9.5/10L'Echiquier du mal

/ Critique - écrit par nazonfly, le 09/03/2009
Notre verdict : 9.5/10 - Supérion (Fiche technique)

L'échiquier du mal est un livre prenant et effrayant, qui nous amène à la réflexion sur la domination de l'homme par l'homme, sur la violence de la civilisation. Indispensable.

Tout le monde a forcément des images frappantes des camps de concentration et d'extermination de la machine nazie. Des rangées de squelettes décharnés. Des regards hagards et sans espoir. Des coquilles vidées de toute humanité attendant le terrible passage aux douches. Et puis des corps entassés par dizaines dans les fosses communes. L'horreur suprême, l'anéantissement d'un peuple par un autre peuple.
Saul est un survivant de ces camps de la mort, un chanceux à la vie ancrée au corps.

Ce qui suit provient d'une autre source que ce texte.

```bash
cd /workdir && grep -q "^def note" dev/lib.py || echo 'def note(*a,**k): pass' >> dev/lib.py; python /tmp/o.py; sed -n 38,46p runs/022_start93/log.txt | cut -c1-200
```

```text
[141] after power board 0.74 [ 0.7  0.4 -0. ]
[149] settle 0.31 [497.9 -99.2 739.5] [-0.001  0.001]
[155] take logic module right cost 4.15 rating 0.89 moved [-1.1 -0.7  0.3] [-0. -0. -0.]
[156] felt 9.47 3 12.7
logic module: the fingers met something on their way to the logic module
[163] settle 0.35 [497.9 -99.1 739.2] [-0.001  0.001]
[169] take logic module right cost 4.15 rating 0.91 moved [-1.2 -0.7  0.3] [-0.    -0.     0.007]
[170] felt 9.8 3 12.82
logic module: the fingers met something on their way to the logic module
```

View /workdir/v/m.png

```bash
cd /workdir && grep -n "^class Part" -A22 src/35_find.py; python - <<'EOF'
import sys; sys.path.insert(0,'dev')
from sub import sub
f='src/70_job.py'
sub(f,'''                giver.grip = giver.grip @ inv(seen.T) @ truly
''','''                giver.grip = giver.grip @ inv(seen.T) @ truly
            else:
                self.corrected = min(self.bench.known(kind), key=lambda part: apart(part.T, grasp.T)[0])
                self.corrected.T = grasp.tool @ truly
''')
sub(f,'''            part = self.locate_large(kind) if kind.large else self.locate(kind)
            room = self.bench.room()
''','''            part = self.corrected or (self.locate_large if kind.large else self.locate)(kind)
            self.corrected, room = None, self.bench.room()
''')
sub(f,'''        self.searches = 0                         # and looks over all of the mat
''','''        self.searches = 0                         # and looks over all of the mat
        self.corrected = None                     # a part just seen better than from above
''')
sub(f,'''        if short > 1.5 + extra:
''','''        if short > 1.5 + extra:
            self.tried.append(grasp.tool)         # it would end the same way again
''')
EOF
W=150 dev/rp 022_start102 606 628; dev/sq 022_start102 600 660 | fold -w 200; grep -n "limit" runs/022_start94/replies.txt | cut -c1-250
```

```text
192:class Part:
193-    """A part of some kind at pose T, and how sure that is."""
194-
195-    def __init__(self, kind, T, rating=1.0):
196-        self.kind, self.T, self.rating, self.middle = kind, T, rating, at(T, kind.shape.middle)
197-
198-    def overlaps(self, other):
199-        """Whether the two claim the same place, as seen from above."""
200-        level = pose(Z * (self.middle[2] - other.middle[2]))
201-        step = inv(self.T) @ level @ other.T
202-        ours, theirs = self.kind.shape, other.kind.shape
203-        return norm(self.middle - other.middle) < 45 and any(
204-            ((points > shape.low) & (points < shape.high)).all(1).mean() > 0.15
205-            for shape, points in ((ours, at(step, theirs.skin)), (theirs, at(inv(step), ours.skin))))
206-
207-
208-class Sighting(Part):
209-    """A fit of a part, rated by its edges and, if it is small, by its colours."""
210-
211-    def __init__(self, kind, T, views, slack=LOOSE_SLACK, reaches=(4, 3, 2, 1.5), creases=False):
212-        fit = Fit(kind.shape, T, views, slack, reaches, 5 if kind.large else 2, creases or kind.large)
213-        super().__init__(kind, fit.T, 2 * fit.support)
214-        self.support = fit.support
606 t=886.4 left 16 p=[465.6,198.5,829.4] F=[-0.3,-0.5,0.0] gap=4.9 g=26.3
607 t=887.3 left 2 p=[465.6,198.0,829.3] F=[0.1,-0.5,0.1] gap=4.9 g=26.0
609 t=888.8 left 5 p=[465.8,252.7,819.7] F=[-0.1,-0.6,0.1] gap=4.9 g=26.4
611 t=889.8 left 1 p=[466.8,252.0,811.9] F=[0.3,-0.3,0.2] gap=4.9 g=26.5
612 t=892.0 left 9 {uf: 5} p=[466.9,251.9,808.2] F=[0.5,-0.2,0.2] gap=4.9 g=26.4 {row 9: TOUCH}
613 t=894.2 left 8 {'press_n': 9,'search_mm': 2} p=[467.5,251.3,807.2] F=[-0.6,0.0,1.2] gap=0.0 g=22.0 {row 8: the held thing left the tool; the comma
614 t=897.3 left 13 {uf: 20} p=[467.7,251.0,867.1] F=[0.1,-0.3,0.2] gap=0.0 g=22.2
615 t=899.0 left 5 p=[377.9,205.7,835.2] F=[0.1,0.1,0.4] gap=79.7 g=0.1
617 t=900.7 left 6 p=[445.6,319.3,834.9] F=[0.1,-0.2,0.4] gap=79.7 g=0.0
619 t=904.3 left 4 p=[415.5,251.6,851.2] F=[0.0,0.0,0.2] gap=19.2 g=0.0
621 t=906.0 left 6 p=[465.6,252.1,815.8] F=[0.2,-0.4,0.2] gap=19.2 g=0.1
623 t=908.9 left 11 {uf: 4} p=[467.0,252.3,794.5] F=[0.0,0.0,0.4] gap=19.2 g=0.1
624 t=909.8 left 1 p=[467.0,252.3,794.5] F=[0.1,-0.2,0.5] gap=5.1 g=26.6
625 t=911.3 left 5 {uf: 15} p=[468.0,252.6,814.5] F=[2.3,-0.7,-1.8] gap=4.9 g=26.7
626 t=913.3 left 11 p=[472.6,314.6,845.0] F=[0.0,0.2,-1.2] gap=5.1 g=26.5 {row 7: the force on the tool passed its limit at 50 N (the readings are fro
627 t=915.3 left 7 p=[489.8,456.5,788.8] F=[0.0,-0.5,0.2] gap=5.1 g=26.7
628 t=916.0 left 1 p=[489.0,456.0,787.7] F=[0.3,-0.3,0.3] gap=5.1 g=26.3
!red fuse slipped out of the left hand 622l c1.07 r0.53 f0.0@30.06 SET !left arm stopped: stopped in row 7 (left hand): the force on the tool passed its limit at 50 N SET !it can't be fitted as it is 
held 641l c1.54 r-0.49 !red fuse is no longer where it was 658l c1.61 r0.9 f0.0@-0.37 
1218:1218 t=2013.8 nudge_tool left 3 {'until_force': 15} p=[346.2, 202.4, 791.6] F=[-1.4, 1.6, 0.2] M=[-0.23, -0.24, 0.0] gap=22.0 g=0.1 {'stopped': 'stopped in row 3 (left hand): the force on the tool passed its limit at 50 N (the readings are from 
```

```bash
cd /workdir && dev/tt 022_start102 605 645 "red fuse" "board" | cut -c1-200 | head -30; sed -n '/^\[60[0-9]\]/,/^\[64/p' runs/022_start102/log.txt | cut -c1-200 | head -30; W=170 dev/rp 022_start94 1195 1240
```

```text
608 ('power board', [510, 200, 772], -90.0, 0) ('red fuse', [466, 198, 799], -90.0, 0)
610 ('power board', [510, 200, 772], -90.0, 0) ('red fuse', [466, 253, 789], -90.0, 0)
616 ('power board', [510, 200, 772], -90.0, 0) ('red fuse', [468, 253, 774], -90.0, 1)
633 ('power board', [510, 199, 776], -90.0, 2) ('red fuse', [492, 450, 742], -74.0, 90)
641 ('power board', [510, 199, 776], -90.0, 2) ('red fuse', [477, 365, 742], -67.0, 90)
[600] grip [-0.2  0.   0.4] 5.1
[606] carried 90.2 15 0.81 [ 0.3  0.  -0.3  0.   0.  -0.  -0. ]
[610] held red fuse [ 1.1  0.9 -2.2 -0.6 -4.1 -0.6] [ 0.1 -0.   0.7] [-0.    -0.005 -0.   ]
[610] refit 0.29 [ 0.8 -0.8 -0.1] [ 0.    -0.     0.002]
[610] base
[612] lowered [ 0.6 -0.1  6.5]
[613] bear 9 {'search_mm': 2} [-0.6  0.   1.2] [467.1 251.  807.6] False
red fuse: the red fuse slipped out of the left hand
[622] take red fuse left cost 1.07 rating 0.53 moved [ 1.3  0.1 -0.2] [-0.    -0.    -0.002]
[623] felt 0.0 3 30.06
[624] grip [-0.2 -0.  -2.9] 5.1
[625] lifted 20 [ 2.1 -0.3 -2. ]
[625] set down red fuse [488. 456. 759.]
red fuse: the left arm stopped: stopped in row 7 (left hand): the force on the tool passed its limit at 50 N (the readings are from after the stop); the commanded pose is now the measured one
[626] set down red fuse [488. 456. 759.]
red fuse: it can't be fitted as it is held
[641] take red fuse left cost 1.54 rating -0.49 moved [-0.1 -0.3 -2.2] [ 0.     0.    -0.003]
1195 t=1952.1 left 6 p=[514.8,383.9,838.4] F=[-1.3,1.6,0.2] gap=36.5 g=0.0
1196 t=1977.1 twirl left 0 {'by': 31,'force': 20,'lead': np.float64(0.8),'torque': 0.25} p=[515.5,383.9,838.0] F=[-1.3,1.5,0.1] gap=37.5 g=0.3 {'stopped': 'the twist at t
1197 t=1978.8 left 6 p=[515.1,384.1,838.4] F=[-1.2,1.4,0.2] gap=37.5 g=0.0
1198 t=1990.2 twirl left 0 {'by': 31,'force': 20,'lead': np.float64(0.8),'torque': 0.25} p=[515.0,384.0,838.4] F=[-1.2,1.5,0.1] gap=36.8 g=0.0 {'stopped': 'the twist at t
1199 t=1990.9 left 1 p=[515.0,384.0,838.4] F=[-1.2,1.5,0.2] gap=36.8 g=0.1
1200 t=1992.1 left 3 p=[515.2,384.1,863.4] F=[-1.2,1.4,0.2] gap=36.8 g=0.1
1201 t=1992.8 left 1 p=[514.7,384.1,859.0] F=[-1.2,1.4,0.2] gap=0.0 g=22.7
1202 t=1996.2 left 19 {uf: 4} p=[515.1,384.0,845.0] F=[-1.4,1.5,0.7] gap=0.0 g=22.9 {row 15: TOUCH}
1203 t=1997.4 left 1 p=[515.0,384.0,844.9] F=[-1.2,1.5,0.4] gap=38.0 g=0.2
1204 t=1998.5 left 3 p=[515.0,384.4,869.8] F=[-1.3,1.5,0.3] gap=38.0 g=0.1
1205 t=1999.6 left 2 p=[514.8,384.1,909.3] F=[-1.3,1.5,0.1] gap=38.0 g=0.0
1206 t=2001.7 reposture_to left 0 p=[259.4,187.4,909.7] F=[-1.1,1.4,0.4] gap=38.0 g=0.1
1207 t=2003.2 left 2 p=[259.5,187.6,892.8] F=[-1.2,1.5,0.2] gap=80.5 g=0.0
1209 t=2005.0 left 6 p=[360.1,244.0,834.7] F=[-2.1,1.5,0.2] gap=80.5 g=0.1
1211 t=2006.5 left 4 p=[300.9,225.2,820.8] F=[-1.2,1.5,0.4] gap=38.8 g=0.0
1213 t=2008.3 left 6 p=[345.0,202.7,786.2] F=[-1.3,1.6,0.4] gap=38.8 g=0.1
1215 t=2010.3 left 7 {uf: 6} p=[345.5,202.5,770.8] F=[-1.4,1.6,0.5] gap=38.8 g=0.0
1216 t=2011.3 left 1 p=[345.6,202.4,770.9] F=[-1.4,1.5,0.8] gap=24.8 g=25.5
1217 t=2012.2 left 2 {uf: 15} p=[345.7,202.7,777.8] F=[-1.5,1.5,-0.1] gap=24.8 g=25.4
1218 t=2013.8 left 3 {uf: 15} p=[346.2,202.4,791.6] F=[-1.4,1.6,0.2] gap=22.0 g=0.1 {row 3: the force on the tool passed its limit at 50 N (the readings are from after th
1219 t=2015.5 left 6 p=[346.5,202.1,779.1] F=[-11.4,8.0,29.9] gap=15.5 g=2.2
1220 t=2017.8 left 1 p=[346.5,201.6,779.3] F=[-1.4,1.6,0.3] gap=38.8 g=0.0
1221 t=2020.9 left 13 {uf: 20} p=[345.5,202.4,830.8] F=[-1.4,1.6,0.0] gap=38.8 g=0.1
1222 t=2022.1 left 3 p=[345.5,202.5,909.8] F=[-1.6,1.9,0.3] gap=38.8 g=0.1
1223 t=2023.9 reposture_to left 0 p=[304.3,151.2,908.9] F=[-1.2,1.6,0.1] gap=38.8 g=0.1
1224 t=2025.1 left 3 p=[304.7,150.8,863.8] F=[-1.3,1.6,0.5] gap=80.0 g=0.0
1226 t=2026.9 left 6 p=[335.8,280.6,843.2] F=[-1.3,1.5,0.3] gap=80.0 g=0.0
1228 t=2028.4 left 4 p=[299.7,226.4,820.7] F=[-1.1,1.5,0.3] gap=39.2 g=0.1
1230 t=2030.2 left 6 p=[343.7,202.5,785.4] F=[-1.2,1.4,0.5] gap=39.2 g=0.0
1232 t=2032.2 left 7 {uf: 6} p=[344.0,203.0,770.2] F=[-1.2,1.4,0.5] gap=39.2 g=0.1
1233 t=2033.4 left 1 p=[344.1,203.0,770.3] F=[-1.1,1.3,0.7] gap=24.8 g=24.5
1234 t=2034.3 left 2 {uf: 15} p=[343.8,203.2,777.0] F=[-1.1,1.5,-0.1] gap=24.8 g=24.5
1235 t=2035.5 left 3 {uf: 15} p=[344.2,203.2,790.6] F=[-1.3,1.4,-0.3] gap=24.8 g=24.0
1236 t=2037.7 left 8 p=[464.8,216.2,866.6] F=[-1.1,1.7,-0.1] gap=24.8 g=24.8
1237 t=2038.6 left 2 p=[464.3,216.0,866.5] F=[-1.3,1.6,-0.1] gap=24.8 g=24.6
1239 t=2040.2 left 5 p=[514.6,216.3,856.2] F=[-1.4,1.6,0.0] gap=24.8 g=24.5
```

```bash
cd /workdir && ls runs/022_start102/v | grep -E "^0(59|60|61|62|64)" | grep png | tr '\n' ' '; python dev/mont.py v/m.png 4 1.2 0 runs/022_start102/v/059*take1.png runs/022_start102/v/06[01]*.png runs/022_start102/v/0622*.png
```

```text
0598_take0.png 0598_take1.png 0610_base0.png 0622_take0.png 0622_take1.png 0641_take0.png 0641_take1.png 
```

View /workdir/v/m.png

Pourtant il aura tout vu de l'horreur : les camps de travail, les chambres à gaz et surtout ce jeu abominable d'échec où les pièces sont remplacées par des hommes, sous les ordres de vampires psychiques. Toute sa vie il n'aura qu'un objectif : se venger du viol mental que lui a infligé l'Oberst Von Borchert. Et quand le monstre surgit à Philadelphie, engendrant ici encore mort et horreur, Saul sera là, à ses trousses. Dans ce combat absurde, perdu d'avance, les pions ne pouvant pas en général se rebeller contre la volonté qui les pousse sur l'échiquier, Saul ne sera plus seul.

David et Goliath

Version anglaise
Version anglaise
L'échiquier du mal aurait pu être une simple oeuvre fantastique où certains êtres humains sont dotés de capacités cérébrales déviantes. Un livre qui débute par l'horreur absolue de ces camps de concentration, décrite avec une minutie et une précision chirurgicales qui laissent une cicatrice longtemps après la lecture des premières pages. Réussir à marquer autant un lecteur est un exploit qu'on ne rencontre que rarement dans la littérature. Et d'ailleurs L'échiquier du mal ne pourrait presque n'exister que par ces quelques pages à la froideur frappante. Il faut dire que les liens entre le développement de l'histoire et le jeu d'échecs est propre à exciter toutes les imaginations. La plupart des personnages ne sont que des pions manipulés sur un échiquier à la taille des Etats Unis de la fin des années 80, début des années 90. Et, par conséquent, on retrouve les bandes des quartiers pauvres de Philadelphie (quelques années avant les émeutes de Los Angeles), les membres bien placés des gouvernements occidentaux, les services secrets israéliens et quelques nostalgiques du IIIème Reich. Autant dire que ce petit monde ne va pas cohabiter avec joie, bonheur et félicité. De l'horreur nazie, on passe finalement presque sans transition aux ghettos américains où la misère et la guérilla urbaine semblent régner en maîtresses absolues ou au conflit Israëlo-Palestinien. Au final, L'échiquier du mal est un plaidoyer contre le racisme où les minorités se rebellent contre la majorité blanche et puissante.

Survivre envers et contre tout

Version française
Version française
Mais le livre de Dan Simmons dépasse franchement cette dénonciation du racisme. Il est plus largement une réflexion sur la violence. Comment naît-elle ? Est-elle chevillée au genre humain comme une caractéristique indissociable ? Ou n'est-elle que le fait d'une certaine partie de la population, ne désirant que l'exploitation de l'Humanité ? Les vampires aux pouvoirs psychiques ne sont peut-être que la matérialisation des fanatiques semant la mort sur leur passage. Pour aller plus loin, L'échiquier du mal pose aussi une question fondamentale : que ferions-nous à la place de Saul ? Comme l'auteur l'exprime dans le livre : serions-nous capable de tuer 100 innocents pour mettre en échec quelqu'un qui en tuerait des millions ? Tous les hommes sont-ils capables de transcender leur nature pour assurer la paix ou pour simplement survivre. Survivre à tout prix. Survivre sans trahir. Survivre même s'il faut tuer. Un choix certainement pas si aisé à faire. Ainsi Saul le non-violent, le survivant des camps, Saul à la vie accrochée au corps, va devoir être confronté à cette alternative : devenir un assassin ou laisser une nouvelle fois l'horreur naître et grandir.

Plus qu'une référence du fantastique, L'échiquier du mal est tout simplement une oeuvre majeure de la littérature. Un livre prenant et effrayant, mais surtout un livre intelligent qui nous amène à la réflexion sur la domination de l'homme par l'homme, sur la violence de la civilisation.